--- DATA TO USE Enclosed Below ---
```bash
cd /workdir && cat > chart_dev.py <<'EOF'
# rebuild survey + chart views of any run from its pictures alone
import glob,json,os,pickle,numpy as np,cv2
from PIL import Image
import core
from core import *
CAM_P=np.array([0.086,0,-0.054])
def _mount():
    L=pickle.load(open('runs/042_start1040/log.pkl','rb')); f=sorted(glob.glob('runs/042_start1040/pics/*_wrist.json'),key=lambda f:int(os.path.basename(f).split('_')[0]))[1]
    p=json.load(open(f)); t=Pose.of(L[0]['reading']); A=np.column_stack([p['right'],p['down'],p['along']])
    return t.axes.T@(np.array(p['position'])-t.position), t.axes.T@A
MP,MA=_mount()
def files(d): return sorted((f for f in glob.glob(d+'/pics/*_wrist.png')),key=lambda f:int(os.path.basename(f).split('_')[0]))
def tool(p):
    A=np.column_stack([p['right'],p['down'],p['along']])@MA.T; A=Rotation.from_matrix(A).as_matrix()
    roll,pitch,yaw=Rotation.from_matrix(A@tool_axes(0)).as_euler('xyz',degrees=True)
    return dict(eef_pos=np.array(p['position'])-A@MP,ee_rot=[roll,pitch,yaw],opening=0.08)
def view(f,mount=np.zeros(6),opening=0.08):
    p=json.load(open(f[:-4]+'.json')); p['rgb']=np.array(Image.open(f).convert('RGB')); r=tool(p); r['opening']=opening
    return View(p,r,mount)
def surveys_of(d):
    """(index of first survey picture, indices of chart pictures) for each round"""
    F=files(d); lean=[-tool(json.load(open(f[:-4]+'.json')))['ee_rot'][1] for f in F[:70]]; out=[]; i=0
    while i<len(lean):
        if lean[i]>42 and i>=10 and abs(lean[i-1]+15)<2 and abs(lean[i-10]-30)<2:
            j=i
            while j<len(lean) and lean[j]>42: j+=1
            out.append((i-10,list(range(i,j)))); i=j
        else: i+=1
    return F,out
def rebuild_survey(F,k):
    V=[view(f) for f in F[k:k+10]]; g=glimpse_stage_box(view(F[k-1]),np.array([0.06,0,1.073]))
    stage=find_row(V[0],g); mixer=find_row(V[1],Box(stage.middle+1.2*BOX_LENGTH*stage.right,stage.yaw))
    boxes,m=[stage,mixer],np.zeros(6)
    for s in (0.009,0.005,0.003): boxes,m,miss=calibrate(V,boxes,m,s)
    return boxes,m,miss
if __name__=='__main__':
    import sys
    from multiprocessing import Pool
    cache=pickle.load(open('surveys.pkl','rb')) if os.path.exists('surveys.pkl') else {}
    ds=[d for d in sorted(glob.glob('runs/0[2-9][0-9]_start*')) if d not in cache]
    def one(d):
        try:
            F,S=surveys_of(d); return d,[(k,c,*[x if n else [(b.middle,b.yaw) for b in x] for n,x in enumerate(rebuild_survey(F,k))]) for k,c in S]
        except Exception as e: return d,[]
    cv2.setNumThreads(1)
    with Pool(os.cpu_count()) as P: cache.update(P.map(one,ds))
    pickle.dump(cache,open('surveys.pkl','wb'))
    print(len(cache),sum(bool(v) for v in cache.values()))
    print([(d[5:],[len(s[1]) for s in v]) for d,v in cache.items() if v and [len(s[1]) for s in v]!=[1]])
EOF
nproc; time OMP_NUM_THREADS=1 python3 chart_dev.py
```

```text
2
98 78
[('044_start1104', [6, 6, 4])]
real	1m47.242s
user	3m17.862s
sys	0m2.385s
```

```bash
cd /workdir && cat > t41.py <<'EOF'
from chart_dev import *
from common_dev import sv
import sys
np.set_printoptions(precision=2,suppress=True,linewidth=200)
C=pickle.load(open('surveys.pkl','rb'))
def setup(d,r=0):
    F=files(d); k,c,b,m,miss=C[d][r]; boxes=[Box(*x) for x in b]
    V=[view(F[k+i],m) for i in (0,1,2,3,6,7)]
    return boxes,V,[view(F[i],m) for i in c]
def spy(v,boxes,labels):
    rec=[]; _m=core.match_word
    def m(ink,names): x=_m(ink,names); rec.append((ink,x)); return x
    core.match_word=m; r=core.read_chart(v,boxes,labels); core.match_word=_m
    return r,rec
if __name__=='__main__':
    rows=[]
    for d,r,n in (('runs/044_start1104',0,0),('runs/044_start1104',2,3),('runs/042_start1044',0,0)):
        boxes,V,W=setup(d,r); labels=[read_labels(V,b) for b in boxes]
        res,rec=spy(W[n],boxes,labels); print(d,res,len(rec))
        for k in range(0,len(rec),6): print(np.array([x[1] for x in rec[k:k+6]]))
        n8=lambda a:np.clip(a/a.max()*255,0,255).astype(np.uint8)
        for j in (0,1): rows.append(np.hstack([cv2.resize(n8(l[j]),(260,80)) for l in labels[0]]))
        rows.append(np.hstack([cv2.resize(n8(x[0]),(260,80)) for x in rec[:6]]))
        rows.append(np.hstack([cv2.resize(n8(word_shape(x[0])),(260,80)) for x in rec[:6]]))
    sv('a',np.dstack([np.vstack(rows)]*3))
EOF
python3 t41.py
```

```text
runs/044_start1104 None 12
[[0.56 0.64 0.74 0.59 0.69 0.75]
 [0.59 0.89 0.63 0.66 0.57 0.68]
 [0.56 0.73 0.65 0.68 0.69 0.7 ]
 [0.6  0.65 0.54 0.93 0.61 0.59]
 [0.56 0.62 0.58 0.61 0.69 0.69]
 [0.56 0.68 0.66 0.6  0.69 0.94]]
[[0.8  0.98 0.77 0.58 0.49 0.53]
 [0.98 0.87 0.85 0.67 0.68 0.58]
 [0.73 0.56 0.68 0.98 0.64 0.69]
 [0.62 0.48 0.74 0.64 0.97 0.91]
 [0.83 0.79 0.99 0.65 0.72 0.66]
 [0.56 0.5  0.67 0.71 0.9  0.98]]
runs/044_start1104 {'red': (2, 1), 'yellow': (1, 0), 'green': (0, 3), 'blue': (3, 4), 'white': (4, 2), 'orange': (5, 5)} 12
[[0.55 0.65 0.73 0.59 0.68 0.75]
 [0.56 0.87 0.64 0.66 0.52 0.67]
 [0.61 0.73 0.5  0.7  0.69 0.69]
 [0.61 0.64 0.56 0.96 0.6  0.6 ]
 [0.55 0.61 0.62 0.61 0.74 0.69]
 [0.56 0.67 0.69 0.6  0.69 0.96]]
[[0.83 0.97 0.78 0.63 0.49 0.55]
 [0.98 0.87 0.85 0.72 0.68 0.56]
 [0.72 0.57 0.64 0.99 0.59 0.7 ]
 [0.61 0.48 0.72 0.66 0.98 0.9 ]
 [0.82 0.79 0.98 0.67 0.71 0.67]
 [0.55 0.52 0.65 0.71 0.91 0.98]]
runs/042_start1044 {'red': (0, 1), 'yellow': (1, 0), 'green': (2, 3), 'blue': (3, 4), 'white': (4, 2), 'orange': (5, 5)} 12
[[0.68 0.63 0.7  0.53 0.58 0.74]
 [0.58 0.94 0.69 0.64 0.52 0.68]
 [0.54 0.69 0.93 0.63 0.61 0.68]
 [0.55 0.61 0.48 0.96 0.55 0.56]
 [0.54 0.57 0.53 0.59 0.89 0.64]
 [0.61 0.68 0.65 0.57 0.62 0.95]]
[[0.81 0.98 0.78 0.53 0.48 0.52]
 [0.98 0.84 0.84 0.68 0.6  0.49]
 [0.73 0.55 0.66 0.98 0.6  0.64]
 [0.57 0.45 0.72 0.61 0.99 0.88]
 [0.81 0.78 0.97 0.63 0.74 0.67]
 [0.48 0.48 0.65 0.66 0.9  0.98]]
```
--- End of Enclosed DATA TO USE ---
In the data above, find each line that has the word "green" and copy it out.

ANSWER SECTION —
runs/044_start1104 {'red': (2, 1), 'yellow': (1, 0), 'green': (0, 3), 'blue': (3, 4), 'white': (4, 2), 'orange': (5, 5)} 12
runs/042_start1044 {'red': (0, 1), 'yellow': (1, 0), 'green': (2, 3), 'blue': (3, 4), 'white': (4, 2), 'orange': (5, 5)} 12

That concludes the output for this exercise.